Our camp in a soccer field outside the town of Dorumba, was fortunately near a medical clinic, the only one near any of our camps on the trek. The town nurse came that night and cleaned the wound in the dining tent with all trekkers and most of the crew watching along. It was a bit gross, to be sure, but also fascinating. He washed the wound with saline, taking 3 small pebbles out. He spoke some English, but the dialogue was mostly in Nepali, translated by our leader. It felt a little bit like medicine by committee. But I felt very well tended  by everyone, and the concern and kindness was palpable. We got some extra supplies of gauze, iodine, antibiotic cream and ace bandage, and one of the assistant guides, Hira, who had some medical training, would replace the bandage and clean the wound every 48 hours.

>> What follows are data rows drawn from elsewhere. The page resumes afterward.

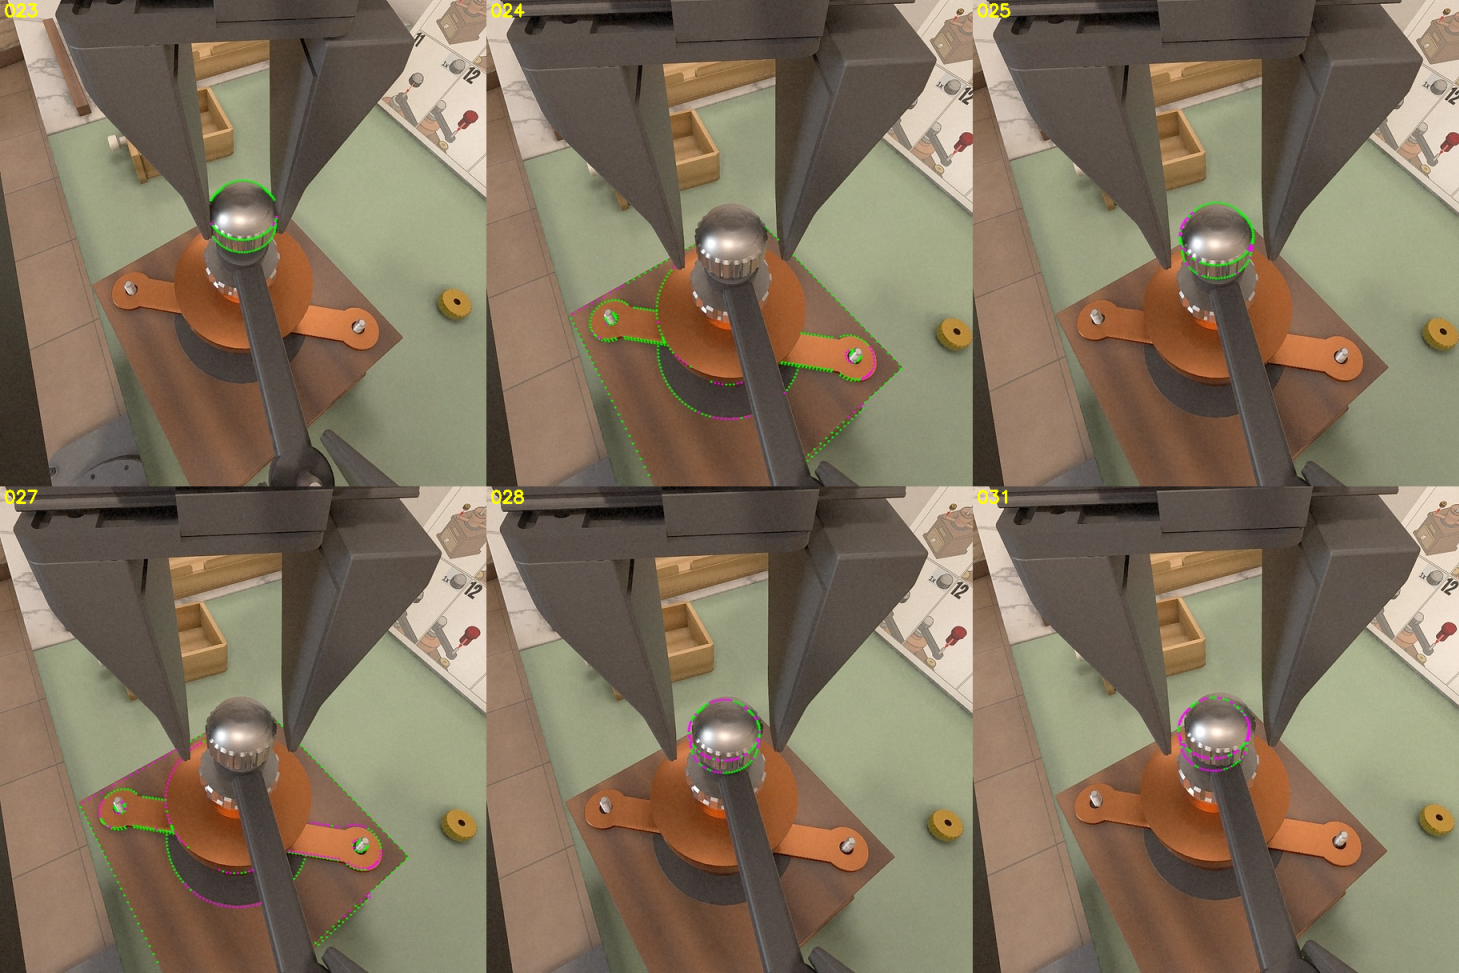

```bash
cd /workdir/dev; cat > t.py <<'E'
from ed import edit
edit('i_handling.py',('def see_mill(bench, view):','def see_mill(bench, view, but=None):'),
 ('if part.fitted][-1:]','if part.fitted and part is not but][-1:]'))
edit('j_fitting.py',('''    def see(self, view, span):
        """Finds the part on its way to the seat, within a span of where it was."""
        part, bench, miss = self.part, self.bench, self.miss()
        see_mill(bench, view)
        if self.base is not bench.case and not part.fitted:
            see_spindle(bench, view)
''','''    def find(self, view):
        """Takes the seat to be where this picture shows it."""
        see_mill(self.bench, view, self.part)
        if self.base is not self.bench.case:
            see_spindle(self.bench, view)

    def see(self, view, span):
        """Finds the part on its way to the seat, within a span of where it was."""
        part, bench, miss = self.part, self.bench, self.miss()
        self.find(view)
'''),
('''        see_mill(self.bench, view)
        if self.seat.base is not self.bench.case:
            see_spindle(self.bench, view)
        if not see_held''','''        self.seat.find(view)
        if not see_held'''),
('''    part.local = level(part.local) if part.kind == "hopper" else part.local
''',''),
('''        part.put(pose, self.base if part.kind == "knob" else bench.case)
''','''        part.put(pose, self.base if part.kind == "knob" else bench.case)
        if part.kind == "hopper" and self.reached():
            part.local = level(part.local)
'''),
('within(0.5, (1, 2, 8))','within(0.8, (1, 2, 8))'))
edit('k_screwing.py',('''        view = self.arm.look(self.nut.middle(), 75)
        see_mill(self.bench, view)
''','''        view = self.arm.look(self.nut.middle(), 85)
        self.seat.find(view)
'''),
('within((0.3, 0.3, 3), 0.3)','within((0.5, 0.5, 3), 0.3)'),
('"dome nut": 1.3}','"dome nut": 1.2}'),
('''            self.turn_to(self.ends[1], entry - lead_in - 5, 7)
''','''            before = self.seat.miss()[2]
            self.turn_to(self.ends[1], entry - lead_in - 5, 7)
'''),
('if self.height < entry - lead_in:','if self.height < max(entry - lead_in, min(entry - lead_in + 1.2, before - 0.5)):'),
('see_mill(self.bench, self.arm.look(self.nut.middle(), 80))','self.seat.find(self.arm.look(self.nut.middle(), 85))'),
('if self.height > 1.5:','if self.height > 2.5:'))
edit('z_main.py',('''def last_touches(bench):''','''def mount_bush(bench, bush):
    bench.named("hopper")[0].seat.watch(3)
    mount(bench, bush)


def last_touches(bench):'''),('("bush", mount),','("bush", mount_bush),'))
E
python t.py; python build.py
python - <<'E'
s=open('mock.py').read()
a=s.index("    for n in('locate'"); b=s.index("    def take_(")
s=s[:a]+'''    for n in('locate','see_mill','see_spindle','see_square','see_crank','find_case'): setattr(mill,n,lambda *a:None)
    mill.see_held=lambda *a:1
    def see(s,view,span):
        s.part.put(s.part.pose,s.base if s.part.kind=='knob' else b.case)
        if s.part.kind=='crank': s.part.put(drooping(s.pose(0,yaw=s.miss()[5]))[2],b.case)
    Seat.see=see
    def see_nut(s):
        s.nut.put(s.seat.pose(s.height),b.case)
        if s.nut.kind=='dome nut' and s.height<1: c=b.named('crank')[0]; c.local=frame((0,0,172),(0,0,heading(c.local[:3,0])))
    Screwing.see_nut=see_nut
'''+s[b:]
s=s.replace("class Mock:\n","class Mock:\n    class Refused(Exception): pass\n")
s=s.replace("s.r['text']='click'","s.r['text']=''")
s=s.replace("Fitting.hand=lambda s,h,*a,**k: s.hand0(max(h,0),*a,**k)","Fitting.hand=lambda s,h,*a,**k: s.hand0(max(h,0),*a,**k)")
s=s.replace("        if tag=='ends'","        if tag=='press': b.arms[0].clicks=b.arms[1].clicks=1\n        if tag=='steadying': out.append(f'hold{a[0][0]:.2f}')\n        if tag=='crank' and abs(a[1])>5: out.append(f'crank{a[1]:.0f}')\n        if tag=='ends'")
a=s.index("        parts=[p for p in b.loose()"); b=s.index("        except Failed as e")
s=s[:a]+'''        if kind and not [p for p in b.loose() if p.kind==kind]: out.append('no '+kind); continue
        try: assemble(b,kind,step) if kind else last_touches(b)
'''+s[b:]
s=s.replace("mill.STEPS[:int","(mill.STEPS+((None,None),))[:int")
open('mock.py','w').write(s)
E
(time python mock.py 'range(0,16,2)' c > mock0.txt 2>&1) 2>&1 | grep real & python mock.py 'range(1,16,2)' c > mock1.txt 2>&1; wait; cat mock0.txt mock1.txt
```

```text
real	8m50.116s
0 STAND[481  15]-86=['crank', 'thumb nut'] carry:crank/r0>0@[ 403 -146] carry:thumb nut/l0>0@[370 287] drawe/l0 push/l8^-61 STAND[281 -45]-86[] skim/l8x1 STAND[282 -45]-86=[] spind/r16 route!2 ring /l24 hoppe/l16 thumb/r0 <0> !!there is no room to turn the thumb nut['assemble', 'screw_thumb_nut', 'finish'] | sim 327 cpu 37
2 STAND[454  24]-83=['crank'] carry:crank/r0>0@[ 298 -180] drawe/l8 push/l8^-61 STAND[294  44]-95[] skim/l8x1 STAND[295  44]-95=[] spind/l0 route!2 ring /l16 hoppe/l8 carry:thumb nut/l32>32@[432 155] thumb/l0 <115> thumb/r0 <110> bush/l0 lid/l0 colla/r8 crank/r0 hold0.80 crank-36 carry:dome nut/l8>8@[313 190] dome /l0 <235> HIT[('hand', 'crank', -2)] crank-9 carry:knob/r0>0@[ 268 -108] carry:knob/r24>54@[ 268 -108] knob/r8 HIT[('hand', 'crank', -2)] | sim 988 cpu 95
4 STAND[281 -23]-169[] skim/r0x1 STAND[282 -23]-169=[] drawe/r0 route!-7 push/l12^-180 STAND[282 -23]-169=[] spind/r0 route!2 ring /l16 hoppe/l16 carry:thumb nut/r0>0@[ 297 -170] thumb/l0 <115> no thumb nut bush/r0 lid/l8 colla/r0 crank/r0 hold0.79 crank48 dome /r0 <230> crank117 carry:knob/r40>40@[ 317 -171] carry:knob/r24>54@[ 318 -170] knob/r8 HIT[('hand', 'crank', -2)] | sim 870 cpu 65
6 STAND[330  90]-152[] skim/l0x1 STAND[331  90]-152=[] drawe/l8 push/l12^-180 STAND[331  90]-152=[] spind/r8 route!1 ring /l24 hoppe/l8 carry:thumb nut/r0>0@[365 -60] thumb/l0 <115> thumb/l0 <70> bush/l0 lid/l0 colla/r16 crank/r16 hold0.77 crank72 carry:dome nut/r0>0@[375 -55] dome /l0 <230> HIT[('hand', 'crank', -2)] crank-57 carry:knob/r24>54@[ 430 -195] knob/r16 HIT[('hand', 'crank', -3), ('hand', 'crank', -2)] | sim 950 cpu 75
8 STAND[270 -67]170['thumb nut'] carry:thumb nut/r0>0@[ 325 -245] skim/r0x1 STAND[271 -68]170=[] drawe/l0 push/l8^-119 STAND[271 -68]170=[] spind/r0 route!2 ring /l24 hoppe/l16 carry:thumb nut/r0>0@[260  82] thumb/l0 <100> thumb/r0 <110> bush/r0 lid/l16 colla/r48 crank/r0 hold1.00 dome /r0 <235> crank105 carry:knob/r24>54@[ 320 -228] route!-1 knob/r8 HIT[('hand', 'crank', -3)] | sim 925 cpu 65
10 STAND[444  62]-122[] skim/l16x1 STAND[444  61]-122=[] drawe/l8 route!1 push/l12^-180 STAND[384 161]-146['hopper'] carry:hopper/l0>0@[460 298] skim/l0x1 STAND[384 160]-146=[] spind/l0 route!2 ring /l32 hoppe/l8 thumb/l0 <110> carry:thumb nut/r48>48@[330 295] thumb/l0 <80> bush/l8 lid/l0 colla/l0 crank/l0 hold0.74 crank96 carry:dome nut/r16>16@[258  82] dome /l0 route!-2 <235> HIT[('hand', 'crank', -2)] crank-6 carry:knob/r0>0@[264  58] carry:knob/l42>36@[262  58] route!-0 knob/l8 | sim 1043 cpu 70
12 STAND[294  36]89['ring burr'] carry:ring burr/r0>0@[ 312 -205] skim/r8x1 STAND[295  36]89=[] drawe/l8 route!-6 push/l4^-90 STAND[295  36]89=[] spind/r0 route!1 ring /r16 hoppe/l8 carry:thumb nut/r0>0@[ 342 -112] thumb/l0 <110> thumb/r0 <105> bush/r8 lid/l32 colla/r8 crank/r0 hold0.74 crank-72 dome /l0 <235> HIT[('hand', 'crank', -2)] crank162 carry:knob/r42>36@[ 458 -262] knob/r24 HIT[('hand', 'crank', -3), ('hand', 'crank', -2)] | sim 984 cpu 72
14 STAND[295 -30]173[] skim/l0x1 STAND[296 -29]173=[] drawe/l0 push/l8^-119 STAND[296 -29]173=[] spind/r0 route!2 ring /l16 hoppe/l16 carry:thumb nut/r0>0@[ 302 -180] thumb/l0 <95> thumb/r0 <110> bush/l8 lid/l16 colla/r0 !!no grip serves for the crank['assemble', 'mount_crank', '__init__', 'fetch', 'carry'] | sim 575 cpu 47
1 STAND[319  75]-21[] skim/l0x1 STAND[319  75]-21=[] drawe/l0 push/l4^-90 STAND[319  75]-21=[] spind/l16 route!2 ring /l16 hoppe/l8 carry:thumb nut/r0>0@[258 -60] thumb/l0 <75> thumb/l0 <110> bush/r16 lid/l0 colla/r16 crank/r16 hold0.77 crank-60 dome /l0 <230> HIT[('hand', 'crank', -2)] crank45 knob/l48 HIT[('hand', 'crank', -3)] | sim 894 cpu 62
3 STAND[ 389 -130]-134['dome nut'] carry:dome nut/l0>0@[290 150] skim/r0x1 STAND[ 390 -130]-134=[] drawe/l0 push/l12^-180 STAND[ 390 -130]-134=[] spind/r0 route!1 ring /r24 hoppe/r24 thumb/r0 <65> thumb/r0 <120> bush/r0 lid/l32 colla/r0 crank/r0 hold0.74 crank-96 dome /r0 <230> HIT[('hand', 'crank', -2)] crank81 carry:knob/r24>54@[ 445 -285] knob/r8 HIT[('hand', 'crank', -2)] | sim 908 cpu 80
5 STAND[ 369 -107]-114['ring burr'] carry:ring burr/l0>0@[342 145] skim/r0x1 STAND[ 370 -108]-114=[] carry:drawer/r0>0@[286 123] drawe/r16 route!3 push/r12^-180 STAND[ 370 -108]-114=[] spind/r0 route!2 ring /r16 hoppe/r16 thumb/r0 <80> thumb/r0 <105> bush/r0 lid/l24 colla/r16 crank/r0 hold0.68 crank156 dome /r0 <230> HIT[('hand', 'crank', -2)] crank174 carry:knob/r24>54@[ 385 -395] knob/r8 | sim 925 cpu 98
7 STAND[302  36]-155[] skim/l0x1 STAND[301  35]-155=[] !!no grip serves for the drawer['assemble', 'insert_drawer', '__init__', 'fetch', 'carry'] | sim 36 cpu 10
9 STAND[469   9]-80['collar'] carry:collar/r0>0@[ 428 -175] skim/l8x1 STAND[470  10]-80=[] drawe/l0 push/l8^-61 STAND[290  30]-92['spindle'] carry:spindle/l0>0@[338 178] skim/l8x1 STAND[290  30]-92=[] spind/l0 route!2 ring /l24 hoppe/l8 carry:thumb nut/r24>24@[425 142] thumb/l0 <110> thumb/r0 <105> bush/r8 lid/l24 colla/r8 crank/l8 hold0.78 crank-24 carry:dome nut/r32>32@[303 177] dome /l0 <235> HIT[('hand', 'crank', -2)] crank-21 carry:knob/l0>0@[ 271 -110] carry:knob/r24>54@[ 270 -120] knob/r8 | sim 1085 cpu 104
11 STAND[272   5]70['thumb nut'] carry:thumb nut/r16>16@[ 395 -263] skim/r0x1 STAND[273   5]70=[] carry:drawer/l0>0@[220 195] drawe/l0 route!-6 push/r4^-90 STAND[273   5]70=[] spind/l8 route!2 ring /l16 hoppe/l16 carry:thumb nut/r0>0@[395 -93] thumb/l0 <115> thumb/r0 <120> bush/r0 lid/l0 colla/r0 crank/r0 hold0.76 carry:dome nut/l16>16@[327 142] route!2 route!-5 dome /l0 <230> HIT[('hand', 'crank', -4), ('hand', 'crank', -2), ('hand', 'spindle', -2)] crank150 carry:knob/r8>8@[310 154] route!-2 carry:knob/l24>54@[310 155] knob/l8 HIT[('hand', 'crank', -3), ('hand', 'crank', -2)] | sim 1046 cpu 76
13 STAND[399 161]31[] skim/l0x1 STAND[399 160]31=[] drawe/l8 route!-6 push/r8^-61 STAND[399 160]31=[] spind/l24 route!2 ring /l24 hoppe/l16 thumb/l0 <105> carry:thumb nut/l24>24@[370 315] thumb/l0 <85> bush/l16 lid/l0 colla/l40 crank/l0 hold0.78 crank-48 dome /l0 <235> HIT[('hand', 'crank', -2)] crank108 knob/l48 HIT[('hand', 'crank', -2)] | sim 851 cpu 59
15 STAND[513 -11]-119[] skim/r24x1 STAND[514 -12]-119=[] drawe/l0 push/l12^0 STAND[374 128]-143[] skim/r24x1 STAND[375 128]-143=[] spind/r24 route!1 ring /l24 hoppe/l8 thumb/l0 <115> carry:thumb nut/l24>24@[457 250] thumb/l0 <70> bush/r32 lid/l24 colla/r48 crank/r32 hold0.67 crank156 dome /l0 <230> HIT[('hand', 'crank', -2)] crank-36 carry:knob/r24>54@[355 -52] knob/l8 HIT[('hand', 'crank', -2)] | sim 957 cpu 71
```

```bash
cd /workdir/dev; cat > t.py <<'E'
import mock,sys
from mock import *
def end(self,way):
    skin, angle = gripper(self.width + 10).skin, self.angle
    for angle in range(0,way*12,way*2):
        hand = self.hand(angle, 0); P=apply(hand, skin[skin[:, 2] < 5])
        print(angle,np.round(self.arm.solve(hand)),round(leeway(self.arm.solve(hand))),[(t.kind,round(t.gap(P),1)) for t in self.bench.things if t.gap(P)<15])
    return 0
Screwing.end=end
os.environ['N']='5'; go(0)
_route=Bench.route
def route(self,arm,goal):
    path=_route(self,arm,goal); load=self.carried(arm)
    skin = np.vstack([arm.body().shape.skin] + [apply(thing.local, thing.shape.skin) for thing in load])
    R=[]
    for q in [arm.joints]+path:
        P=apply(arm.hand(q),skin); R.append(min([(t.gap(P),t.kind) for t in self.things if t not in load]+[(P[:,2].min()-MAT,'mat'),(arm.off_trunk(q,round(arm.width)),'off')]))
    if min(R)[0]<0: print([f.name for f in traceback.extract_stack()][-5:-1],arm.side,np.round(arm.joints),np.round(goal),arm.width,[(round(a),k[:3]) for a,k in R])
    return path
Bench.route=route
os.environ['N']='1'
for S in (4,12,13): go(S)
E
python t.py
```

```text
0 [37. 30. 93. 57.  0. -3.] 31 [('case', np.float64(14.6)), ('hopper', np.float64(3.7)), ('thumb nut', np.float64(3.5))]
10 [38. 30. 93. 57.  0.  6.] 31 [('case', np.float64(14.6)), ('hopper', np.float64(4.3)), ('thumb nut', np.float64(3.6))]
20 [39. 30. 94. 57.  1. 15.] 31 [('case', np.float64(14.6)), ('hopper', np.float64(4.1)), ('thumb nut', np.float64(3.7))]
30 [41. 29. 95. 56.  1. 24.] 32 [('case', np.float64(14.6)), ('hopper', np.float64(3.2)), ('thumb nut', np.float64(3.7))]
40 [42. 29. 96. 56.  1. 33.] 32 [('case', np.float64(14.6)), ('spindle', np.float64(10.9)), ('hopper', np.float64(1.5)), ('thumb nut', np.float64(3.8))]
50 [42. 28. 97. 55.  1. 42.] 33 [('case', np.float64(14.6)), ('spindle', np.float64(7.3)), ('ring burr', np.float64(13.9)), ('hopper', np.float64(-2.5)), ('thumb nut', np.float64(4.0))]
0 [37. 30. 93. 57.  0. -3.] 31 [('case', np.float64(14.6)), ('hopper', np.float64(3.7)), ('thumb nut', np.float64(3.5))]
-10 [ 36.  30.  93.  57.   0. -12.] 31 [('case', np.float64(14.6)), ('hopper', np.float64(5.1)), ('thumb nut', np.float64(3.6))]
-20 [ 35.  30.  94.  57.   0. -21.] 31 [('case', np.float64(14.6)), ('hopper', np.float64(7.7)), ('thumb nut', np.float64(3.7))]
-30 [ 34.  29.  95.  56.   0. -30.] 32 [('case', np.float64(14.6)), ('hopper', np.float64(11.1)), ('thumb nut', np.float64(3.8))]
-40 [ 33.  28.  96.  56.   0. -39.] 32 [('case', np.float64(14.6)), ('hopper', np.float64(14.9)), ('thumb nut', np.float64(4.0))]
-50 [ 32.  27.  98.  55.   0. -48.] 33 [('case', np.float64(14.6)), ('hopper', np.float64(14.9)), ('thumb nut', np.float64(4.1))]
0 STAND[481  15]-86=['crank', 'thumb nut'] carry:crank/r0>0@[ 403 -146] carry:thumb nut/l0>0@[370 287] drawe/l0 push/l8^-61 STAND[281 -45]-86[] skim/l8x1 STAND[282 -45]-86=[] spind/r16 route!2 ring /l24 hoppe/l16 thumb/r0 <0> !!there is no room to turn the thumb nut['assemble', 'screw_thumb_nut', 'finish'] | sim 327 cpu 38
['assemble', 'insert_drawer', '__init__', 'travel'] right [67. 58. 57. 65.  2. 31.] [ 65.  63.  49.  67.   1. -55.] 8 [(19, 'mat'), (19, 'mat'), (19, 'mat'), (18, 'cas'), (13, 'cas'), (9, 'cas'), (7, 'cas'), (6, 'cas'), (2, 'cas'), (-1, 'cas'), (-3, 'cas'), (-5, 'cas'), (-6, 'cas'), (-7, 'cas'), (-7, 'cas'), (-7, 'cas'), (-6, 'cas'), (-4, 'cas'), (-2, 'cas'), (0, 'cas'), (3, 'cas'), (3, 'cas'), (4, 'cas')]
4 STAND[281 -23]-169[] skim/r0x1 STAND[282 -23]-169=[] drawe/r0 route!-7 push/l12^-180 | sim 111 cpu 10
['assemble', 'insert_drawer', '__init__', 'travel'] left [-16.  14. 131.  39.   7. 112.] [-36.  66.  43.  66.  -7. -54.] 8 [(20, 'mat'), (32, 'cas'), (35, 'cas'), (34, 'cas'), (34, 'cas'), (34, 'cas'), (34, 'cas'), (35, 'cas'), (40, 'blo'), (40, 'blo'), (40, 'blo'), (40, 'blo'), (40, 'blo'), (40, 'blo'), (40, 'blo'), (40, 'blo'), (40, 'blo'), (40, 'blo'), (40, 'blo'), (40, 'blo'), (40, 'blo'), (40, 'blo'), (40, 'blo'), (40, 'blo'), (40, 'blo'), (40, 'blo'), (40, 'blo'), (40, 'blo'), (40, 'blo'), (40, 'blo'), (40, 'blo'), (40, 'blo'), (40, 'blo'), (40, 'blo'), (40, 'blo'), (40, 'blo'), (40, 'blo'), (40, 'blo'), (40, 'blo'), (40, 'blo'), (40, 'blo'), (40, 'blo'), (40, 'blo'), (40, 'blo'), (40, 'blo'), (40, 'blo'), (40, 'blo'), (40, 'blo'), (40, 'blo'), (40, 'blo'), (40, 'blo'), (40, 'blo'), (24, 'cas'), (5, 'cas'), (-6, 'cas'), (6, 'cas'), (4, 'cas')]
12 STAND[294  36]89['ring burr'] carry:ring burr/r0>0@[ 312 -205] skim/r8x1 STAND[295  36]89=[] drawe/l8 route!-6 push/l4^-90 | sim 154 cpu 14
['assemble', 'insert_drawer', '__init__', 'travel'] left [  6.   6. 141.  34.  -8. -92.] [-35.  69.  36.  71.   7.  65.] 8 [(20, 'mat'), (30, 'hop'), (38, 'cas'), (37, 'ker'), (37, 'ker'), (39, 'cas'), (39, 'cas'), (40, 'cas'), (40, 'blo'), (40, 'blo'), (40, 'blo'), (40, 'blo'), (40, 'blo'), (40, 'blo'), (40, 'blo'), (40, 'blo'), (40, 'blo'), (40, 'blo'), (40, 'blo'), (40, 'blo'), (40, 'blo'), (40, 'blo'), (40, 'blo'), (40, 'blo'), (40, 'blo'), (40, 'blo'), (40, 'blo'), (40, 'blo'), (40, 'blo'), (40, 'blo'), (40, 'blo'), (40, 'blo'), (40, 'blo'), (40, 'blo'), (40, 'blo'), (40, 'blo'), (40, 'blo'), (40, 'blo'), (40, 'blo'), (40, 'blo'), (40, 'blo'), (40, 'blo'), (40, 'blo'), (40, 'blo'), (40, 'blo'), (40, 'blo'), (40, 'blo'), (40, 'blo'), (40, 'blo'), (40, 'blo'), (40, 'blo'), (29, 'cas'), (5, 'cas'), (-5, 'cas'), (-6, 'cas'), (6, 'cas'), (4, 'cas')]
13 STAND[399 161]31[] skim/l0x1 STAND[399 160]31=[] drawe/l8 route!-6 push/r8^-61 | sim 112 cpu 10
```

Later, DB would ask me about the red and yellow string bracelet on my right arm, suggesting that it hadn’t provided me with much protection after all. I replied that my wound might have been much worse – I might have broken my arm after all – had I not had the protection of my bracelet from the old lady at the Hindu temple.

It had been a very full day, but the excitement wasn’t over. We had experienced torrential rain as we arrived at camp, which woke up the leeches. These clever little beasts – no more than about an inch long – sneak their way up the grasses and onto your legs, or shoes, and feast. Apparently, among the amazing things one learns on trek, is that leeches have both an anesthetic and an anticoagulant in their bite, so you don’t feel them, and your blood flows freely. You don’t always know they are there until they’re done, leaving a bloody mess in your socks.

On the evening of our third day of trekking, we had four people recovering from digestive disorders and trying to re-build their strength, one trekker with an arm injury (albeit not a serious “medevac” type injury but one that caused us all to pause), periodic intense rain that seemed to leave everything consistently damp, and a camp infested by leeches.  We were all of reasonable good cheer, but I for one recognized we were only at the beginning of our ten-day trek. So far, it had been a bit more arduous than expected!